Halliburton and Perenco collaborated on an integrated workflow combining conventional logs, nuclear magnetic resonance (NMR) from the Magnetic Resonance Imaging Logging (MRIL®) tool, and pressure testing, sampling, and fluid analysis from Reservoir Description Tool (RDT™) technology. Irreducible water saturations from NMR were compared against total water saturations, as well as total porosity and permeability estimations to optimize formation pressure test depth selection. MRIL direct fluid typing was also used to optimize the fluid pumpout sampling stations, and sampling results favorably confirmed fluid predictions. If mobility was high enough to move formation fluids, a pumpout operation was performed to confirm the reservoir fluid type and to monitor and minimize the degree of filtrate contamination before PVT sample collection.
BOPD for an existing well
BOPD for a new well
A precise reevaluation of several reservoirs with MRIL and RDT pumpout wireline formation tester technologies on new wells resulted in large perforation campaigns with substantial gains in production: 1,000 BOPD on an existing well on the west flank of the field and more than 4,000 BOPD on another newly drilled well.

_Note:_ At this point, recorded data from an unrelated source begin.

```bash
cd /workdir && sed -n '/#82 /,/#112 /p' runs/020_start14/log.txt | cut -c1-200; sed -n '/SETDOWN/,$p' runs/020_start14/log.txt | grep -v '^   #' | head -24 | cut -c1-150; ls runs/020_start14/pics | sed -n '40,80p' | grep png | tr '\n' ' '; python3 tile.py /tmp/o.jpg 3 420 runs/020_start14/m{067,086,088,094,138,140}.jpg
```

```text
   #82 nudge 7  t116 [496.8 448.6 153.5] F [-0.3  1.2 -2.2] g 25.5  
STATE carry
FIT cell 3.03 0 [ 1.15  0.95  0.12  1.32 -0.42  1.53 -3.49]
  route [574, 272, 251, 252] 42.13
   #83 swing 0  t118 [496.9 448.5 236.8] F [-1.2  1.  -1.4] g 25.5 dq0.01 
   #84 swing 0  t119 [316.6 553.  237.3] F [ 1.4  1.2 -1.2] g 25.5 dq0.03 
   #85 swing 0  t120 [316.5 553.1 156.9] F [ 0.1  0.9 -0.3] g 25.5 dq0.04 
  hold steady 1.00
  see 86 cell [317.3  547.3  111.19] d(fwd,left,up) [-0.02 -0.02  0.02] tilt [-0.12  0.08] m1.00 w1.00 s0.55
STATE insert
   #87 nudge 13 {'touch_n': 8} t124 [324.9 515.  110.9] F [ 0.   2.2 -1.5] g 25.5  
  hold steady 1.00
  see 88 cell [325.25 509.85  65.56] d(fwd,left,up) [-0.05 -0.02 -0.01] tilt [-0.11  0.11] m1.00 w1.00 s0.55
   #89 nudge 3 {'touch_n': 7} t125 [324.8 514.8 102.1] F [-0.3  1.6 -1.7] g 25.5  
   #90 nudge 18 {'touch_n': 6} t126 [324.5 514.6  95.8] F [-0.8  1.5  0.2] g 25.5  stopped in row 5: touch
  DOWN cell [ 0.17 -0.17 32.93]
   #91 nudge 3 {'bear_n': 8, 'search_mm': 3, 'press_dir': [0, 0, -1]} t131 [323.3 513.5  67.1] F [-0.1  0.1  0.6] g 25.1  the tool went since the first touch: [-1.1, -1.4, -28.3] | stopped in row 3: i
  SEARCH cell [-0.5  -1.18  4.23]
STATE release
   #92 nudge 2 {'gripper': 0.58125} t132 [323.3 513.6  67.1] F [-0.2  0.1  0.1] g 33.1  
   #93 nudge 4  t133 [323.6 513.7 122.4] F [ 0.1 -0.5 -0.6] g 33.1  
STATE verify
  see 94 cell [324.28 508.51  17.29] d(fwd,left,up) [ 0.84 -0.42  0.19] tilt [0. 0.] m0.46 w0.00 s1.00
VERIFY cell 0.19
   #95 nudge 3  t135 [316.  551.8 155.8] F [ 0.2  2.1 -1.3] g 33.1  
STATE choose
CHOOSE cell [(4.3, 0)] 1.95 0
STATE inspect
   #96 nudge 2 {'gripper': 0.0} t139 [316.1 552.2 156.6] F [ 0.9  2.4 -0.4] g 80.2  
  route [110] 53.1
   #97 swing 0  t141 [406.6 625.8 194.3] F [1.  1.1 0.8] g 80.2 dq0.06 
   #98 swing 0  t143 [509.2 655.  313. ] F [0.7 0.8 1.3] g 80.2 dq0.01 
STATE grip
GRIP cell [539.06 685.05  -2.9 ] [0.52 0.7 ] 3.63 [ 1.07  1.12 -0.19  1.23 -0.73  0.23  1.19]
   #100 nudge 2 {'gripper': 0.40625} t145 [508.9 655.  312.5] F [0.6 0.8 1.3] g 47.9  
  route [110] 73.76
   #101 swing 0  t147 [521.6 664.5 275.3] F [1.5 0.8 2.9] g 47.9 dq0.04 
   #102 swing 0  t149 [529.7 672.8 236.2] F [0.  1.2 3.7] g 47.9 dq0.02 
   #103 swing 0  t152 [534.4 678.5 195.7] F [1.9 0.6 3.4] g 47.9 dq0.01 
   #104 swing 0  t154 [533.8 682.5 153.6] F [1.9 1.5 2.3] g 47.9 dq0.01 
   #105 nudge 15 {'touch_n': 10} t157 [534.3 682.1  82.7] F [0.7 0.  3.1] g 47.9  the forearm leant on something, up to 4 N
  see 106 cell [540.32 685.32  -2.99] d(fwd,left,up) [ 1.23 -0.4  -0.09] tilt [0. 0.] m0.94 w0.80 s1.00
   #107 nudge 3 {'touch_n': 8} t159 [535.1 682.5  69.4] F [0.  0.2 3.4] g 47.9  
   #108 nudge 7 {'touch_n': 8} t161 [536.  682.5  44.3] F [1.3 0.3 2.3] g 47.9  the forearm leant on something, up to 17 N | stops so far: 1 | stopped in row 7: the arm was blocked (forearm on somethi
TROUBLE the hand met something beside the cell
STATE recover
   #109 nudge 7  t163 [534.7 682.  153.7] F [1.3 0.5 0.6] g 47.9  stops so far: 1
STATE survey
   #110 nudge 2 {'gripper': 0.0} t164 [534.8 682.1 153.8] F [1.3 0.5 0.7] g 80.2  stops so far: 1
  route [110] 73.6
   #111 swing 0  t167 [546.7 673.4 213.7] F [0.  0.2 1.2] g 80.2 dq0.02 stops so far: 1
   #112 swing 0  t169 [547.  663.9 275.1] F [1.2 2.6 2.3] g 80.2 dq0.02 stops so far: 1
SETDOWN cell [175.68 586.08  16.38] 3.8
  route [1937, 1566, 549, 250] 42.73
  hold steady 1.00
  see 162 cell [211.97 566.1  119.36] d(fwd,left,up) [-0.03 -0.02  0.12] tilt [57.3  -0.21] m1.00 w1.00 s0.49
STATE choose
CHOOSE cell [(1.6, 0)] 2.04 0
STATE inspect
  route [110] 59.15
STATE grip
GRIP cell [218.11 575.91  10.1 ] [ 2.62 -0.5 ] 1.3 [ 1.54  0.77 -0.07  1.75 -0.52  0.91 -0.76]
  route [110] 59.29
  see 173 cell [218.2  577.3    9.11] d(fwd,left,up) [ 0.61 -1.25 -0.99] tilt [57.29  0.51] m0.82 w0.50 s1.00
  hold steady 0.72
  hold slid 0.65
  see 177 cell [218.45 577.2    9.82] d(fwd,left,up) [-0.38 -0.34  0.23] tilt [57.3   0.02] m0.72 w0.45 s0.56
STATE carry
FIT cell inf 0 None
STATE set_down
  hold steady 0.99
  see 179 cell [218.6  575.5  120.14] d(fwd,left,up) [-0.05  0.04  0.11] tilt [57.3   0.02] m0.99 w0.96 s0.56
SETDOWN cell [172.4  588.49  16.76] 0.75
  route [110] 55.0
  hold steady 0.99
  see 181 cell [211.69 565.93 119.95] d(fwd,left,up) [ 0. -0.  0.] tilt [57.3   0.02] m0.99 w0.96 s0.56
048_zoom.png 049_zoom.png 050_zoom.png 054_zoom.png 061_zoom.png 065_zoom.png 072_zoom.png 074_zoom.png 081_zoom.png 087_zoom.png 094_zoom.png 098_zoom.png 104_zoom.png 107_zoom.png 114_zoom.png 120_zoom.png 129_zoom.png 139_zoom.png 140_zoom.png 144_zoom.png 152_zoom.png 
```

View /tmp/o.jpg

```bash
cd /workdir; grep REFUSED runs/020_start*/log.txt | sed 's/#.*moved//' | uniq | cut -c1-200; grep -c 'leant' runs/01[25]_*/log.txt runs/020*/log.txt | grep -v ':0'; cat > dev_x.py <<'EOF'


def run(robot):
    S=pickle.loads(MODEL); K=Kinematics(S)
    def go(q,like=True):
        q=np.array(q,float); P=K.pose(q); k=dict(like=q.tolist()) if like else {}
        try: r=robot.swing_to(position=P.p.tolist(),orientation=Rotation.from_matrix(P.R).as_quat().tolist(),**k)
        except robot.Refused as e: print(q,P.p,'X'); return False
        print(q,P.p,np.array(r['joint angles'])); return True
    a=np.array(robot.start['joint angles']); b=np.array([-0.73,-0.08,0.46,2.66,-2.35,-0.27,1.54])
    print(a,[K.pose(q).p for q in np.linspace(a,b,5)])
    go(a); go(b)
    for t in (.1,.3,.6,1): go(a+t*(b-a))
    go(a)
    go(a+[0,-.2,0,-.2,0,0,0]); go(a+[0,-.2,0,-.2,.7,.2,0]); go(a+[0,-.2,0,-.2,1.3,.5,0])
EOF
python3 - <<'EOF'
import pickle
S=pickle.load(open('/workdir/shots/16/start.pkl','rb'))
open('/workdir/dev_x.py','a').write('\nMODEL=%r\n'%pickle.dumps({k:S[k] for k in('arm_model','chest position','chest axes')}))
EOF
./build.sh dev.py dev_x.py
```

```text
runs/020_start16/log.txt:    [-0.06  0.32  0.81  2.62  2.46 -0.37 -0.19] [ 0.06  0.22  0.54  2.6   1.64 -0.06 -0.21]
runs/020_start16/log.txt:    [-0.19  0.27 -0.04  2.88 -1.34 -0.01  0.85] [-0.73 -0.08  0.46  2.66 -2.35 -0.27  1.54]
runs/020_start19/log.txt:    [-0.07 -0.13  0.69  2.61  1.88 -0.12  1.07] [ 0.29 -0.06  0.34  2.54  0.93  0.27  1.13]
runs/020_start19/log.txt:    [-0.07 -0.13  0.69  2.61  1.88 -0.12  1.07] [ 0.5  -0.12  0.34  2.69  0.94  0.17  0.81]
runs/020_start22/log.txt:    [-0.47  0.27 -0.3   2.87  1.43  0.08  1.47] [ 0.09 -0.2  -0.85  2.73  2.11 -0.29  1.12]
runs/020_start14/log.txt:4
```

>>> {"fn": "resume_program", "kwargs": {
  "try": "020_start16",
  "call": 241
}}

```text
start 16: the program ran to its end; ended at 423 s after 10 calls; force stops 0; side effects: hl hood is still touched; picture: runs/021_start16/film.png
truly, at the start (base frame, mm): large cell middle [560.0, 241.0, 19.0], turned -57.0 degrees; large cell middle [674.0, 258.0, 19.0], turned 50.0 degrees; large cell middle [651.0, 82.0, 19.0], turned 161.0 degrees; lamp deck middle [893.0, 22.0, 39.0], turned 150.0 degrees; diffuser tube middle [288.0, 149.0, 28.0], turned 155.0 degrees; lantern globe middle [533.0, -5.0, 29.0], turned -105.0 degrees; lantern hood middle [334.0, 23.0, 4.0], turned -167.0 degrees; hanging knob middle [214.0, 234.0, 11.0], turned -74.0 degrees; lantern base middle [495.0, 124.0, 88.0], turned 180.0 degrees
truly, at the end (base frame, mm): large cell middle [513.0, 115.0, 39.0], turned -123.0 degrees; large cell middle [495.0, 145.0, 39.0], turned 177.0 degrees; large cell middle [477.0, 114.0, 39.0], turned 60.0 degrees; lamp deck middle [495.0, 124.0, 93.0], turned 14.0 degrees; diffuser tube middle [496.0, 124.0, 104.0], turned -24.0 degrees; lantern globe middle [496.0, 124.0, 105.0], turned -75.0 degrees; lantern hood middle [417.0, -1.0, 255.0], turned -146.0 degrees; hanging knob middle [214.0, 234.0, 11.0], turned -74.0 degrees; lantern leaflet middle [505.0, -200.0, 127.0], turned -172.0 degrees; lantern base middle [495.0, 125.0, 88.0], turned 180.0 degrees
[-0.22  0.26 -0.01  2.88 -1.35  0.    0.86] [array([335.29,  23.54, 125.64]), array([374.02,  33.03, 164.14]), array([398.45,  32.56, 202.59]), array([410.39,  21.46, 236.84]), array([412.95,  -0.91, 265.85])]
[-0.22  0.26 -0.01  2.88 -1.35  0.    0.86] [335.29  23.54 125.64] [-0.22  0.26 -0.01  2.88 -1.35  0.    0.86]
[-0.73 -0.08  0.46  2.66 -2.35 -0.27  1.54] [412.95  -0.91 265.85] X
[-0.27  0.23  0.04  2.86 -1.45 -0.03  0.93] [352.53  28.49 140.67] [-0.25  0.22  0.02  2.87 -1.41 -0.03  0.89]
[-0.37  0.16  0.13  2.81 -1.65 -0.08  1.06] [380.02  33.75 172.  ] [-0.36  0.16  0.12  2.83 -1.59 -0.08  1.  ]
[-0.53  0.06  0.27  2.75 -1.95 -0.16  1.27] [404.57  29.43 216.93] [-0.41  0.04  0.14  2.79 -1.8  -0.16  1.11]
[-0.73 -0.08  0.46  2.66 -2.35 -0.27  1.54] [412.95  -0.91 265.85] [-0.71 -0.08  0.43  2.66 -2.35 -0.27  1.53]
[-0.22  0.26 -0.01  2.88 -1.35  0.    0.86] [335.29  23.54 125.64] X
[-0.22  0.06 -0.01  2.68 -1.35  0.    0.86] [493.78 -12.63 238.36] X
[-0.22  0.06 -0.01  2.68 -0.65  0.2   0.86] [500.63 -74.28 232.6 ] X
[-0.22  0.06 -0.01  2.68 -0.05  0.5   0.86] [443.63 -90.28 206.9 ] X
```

More than 100 meters of conventional whole core was cut in a field that produced for more than 15 years. Core analysis with a focus on sedimentology provided valuable reservoir architecture information. The MRIL service information was very complementary in this reservoir environment because it is mineralogy-independent and focuses on reservoir fluids. NMR provided reliable capillary and clay-bound water volumes for determining whether or not formations were at irreducible water saturation or if they would produce mobile water.
RDT pressure testing and fluid sampling were used to pump reservoir fluids from the formation into the tool to confirm mobility and to reliably confirm reservoir fluid type, reservoir compartmentalization, and oil/water contacts.
Sensor integration and collaborative formation evaluation and interpretation provided key information towards redesigning well completion strategies and increasing production from existing reservoir plays and for developing new hydrocarbon zones previously considered uneconomical.